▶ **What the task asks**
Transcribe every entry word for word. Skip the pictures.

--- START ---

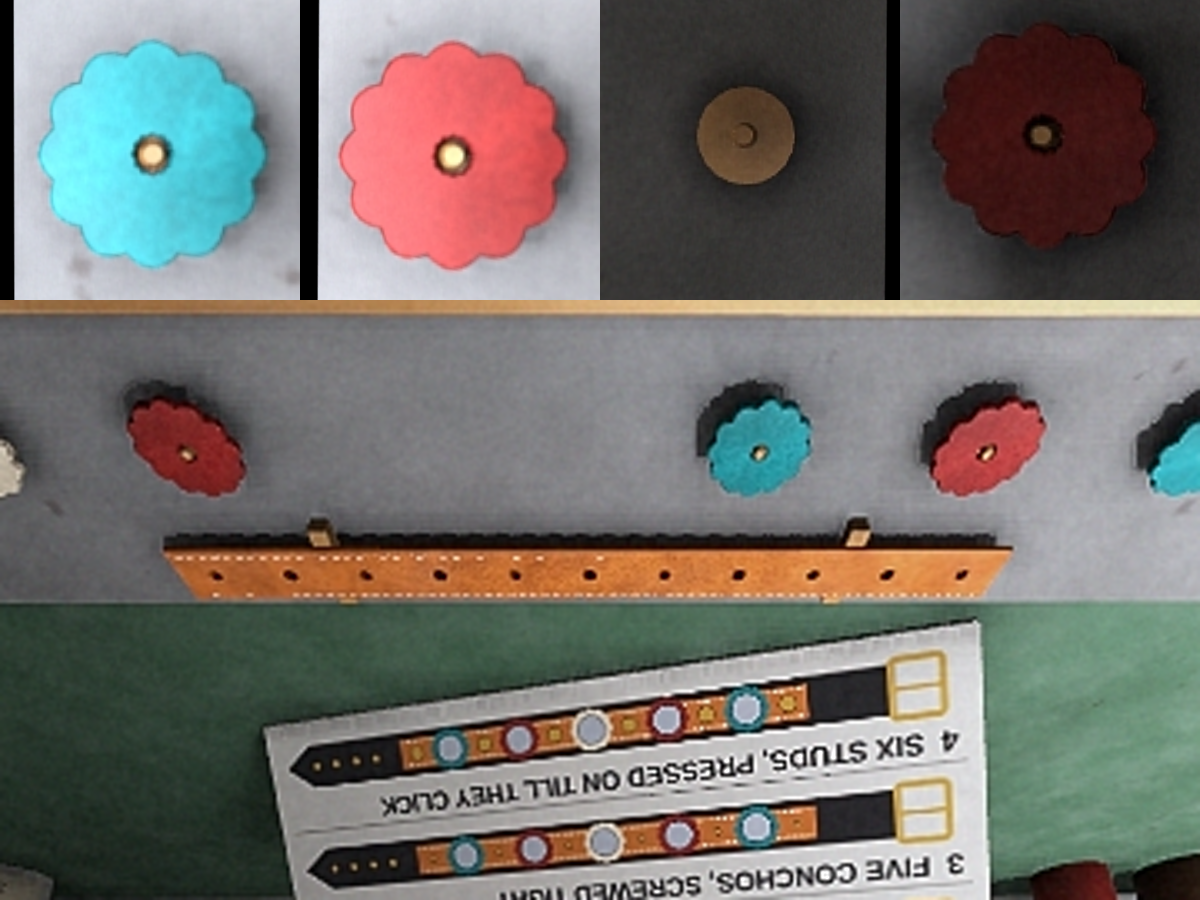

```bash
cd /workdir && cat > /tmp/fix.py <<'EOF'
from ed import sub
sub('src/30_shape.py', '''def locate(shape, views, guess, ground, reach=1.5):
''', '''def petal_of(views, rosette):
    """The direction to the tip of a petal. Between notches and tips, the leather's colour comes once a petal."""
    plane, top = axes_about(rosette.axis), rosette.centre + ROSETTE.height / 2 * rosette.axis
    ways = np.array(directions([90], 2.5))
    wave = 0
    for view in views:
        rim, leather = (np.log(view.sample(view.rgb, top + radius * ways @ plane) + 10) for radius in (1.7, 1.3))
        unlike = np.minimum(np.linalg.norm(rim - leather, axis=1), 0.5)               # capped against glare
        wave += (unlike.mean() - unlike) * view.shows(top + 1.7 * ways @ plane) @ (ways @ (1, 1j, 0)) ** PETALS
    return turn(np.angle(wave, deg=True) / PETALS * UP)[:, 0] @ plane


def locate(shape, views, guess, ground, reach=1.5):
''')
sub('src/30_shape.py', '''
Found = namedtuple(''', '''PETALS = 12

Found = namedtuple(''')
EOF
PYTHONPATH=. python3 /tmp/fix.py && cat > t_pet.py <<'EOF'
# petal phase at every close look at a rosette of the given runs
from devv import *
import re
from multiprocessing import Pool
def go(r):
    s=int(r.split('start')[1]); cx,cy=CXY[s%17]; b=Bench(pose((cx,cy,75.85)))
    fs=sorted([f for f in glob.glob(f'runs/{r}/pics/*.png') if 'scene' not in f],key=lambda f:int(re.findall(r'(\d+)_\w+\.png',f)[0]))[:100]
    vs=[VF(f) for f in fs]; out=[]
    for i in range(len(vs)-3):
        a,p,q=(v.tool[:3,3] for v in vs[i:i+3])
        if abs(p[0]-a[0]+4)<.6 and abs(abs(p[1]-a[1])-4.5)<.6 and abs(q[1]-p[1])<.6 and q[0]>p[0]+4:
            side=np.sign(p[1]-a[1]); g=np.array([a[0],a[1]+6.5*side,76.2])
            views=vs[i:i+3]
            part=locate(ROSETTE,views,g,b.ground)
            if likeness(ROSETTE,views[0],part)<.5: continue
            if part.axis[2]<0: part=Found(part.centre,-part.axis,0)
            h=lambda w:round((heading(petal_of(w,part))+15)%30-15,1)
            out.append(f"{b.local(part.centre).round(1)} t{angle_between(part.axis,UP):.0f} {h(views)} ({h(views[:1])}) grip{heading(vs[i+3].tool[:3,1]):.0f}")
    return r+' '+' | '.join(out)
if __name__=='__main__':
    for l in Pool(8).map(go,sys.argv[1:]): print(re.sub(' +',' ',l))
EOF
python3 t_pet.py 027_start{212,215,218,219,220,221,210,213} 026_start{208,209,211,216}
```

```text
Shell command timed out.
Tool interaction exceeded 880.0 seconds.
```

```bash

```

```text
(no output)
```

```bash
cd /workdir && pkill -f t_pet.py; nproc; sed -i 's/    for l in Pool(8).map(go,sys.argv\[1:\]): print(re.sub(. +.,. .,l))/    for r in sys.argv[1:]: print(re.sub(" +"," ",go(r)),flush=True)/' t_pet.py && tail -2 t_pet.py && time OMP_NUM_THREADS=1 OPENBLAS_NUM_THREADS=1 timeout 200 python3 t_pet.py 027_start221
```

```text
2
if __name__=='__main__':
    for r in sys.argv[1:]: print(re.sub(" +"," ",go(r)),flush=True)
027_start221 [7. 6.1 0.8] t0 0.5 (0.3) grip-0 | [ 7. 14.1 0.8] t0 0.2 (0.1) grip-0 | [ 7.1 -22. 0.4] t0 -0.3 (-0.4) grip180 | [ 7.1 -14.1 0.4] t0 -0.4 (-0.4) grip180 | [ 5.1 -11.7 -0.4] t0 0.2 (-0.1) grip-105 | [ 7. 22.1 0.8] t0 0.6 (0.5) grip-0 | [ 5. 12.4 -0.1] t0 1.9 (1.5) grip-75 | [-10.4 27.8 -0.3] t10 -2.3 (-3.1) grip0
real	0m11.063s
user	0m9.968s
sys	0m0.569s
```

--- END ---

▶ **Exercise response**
```bash
cd /workdir && cat > /tmp/fix.py <<'EOF'
from ed import sub
sub('src/30_shape.py', '''def locate(shape, views, guess, ground, reach=1.5):
''', '''def petal_of(views, rosette):
    """The direction to the tip of a petal. Between notches and tips, the leather's colour comes once a petal."""
    plane, top = axes_about(rosette.axis), rosette.centre + ROSETTE.height / 2 * rosette.axis
    ways = np.array(directions([90], 2.5))
    wave = 0
    for view in views:
        rim, leather = (np.log(view.sample(view.rgb, top + radius * ways @ plane) + 10) for radius in (1.7, 1.3))
        unlike = np.minimum(np.linalg.norm(rim - leather, axis=1), 0.5)               # capped against glare
        wave += (unlike.mean() - unlike) * view.shows(top + 1.7 * ways @ plane) @ (ways @ (1, 1j, 0)) ** PETALS
    return turn(np.angle(wave, deg=True) / PETALS * UP)[:, 0] @ plane


def locate(shape, views, guess, ground, reach=1.5):
''')
sub('src/30_shape.py', '''
Found = namedtuple(''', '''PETALS = 12

Found = namedtuple(''')
EOF
PYTHONPATH=. python3 /tmp/fix.py && cat > t_pet.py <<'EOF'
# petal phase at every close look at a rosette of the given runs
from devv import *
import re
from multiprocessing import Pool
def go(r):
    s=int(r.split('start')[1]); cx,cy=CXY[s%17]; b=Bench(pose((cx,cy,75.85)))
    fs=sorted([f for f in glob.glob(f'runs/{r}/pics/*.png') if 'scene' not in f],key=lambda f:int(re.findall(r'(\d+)_\w+\.png',f)[0]))[:100]
    vs=[VF(f) for f in fs]; out=[]
    for i in range(len(vs)-3):
        a,p,q=(v.tool[:3,3] for v in vs[i:i+3])
        if abs(p[0]-a[0]+4)<.6 and abs(abs(p[1]-a[1])-4.5)<.6 and abs(q[1]-p[1])<.6 and q[0]>p[0]+4:
            side=np.sign(p[1]-a[1]); g=np.array([a[0],a[1]+6.5*side,76.2])
            views=vs[i:i+3]
            part=locate(ROSETTE,views,g,b.ground)
            if likeness(ROSETTE,views[0],part)<.5: continue
            if part.axis[2]<0: part=Found(part.centre,-part.axis,0)
            h=lambda w:round((heading(petal_of(w,part))+15)%30-15,1)
            out.append(f"{b.local(part.centre).round(1)} t{angle_between(part.axis,UP):.0f} {h(views)} ({h(views[:1])}) grip{heading(vs[i+3].tool[:3,1]):.0f}")
    return r+' '+' | '.join(out)
if __name__=='__main__':
    for l in Pool(8).map(go,sys.argv[1:]): print(re.sub(' +',' ',l))
EOF
python3 t_pet.py 027_start{212,215,218,219,220,221,210,213} 026_start{208,209,211,216}
```

```text
Shell command timed out.
Tool interaction exceeded 880.0 seconds.
```

```bash

```

```text
(no output)
```

```bash
cd /workdir && pkill -f t_pet.py; nproc; sed -i 's/    for l in Pool(8).map(go,sys.argv\[1:\]): print(re.sub(. +.,. .,l))/    for r in sys.argv[1:]: print(re.sub(" +"," ",go(r)),flush=True)/' t_pet.py && tail -2 t_pet.py && time OMP_NUM_THREADS=1 OPENBLAS_NUM_THREADS=1 timeout 200 python3 t_pet.py 027_start221
```

```text
2
if __name__=='__main__':
    for r in sys.argv[1:]: print(re.sub(" +"," ",go(r)),flush=True)
027_start221 [7. 6.1 0.8] t0 0.5 (0.3) grip-0 | [ 7. 14.1 0.8] t0 0.2 (0.1) grip-0 | [ 7.1 -22. 0.4] t0 -0.3 (-0.4) grip180 | [ 7.1 -14.1 0.4] t0 -0.4 (-0.4) grip180 | [ 5.1 -11.7 -0.4] t0 0.2 (-0.1) grip-105 | [ 7. 22.1 0.8] t0 0.6 (0.5) grip-0 | [ 5. 12.4 -0.1] t0 1.9 (1.5) grip-75 | [-10.4 27.8 -0.3] t10 -2.3 (-3.1) grip0
real	0m11.063s
user	0m9.968s
sys	0m0.569s
```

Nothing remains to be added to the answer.